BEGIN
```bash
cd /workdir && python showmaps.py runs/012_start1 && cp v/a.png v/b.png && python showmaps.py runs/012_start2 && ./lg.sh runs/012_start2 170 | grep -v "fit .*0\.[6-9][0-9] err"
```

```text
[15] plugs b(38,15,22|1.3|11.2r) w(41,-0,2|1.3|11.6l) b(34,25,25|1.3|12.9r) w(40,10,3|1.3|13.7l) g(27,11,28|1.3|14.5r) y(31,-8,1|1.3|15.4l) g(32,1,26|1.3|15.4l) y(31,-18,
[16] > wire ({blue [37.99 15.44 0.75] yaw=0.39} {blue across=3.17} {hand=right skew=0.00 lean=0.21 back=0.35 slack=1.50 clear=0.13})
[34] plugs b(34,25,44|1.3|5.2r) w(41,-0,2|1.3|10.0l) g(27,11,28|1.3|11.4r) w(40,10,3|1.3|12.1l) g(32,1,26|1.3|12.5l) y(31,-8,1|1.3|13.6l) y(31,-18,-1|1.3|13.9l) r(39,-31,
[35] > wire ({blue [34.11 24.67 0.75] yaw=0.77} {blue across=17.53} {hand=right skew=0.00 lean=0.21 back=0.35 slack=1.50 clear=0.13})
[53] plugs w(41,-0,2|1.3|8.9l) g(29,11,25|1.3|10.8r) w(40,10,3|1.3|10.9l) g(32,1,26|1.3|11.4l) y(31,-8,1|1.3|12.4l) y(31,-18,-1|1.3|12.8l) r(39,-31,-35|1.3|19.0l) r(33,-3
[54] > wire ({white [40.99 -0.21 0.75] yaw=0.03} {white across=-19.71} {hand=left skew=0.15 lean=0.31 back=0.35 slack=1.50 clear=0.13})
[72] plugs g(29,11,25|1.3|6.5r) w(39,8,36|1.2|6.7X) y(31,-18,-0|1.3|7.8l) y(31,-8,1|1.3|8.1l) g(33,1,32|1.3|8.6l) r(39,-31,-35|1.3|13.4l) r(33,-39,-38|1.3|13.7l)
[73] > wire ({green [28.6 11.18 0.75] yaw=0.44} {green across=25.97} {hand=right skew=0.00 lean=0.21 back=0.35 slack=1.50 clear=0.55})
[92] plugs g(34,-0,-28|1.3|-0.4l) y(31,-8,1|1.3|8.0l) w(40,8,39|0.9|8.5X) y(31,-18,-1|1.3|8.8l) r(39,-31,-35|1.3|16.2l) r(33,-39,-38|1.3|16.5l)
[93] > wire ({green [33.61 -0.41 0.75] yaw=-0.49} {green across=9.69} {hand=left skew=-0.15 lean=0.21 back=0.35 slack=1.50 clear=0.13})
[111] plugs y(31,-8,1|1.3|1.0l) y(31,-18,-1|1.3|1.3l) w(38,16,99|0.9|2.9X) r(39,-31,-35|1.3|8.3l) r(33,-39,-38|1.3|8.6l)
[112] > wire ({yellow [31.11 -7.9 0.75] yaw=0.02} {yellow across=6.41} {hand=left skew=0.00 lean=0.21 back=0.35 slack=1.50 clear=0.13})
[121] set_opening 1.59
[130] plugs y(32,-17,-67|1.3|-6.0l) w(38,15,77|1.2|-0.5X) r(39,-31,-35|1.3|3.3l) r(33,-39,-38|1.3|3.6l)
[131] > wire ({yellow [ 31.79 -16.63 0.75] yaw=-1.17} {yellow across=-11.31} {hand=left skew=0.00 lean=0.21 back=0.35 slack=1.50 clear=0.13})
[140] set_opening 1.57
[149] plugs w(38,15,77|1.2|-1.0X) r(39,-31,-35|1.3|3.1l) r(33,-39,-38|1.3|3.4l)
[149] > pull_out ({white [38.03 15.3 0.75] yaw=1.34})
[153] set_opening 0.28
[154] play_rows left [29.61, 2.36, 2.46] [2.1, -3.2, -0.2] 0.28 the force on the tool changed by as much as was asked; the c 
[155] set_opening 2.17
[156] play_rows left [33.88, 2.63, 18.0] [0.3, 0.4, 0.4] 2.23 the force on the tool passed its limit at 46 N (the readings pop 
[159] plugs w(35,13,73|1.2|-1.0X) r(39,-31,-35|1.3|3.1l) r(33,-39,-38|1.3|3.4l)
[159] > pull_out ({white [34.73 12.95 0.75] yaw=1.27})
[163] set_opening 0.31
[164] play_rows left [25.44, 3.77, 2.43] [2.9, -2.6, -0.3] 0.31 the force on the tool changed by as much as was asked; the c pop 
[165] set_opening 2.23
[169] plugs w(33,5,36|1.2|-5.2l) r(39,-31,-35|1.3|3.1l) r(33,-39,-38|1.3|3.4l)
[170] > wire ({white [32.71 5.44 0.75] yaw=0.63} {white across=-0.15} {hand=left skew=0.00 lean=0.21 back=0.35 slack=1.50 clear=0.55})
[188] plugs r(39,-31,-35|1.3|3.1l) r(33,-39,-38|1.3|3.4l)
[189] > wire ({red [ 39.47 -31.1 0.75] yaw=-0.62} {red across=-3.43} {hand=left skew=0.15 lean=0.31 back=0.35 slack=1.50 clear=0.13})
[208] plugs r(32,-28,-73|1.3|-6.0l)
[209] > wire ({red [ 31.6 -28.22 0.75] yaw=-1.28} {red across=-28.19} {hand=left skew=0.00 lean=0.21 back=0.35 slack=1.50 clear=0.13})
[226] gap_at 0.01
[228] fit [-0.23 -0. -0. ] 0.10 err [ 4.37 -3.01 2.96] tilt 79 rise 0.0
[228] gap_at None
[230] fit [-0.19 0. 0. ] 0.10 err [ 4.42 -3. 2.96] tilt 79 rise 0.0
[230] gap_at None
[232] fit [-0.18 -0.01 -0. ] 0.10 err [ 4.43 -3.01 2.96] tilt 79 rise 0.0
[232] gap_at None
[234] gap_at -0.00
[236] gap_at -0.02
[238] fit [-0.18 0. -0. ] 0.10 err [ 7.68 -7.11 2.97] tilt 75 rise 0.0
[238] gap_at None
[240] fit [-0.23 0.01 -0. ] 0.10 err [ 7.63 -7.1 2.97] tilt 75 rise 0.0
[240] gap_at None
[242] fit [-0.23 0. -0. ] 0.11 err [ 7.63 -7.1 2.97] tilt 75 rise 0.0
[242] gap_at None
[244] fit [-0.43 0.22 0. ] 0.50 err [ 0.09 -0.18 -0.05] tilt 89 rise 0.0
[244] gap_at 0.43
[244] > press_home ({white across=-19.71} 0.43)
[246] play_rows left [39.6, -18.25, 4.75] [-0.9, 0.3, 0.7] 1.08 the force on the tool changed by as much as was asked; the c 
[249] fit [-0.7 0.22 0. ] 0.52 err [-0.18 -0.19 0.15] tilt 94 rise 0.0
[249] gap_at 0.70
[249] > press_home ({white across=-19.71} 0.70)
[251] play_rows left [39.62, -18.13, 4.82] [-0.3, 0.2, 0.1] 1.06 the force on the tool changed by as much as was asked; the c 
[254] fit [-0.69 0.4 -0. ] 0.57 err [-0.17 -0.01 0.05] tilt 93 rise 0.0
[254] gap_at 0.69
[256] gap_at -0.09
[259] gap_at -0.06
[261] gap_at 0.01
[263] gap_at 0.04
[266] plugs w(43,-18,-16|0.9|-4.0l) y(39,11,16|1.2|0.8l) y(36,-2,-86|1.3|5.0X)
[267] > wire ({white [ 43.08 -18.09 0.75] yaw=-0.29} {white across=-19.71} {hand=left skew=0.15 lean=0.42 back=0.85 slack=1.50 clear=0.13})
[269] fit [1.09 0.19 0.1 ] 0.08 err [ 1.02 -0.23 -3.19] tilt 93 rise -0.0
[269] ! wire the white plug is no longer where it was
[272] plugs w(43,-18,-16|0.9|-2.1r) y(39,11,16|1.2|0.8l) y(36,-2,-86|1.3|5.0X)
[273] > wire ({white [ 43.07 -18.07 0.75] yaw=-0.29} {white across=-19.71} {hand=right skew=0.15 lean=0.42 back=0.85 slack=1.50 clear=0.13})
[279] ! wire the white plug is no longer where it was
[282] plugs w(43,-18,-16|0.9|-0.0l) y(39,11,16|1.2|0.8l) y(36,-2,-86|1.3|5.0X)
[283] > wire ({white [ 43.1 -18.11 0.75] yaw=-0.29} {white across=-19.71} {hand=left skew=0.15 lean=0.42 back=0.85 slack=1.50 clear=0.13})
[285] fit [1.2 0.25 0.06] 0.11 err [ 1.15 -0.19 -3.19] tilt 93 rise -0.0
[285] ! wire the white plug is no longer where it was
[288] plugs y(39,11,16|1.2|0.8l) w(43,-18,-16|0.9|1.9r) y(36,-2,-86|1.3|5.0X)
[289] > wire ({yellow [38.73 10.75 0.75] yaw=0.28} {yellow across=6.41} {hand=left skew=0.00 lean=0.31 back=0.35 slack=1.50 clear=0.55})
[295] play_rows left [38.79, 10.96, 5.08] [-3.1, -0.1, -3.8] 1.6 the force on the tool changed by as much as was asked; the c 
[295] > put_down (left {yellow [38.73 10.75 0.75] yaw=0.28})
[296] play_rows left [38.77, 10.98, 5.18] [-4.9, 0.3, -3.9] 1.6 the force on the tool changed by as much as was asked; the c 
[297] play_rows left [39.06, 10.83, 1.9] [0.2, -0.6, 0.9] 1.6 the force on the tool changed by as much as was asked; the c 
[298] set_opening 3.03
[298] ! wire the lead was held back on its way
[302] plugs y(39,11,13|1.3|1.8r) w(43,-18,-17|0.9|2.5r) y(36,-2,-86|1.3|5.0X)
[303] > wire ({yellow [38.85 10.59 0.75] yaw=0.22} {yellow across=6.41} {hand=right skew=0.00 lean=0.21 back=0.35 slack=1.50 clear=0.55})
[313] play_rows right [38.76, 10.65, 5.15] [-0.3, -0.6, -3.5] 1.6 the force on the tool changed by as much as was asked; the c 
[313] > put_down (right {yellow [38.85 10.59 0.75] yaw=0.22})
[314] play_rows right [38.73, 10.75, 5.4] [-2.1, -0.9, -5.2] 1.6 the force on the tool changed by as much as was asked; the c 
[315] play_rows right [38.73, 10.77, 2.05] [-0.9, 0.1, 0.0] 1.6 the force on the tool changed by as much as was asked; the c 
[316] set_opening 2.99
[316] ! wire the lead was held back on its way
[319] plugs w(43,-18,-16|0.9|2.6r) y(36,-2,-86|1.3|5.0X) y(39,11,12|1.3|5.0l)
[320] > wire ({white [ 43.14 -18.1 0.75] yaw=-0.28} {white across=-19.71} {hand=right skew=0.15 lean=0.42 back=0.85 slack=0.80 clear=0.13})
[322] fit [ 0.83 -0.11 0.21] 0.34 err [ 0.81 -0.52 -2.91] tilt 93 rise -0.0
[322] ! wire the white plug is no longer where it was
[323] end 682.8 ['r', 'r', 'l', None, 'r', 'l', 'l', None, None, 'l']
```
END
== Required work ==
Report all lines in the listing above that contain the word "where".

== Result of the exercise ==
[269] ! wire the white plug is no longer where it was
[279] ! wire the white plug is no longer where it was
[285] ! wire the white plug is no longer where it was
[322] ! wire the white plug is no longer where it was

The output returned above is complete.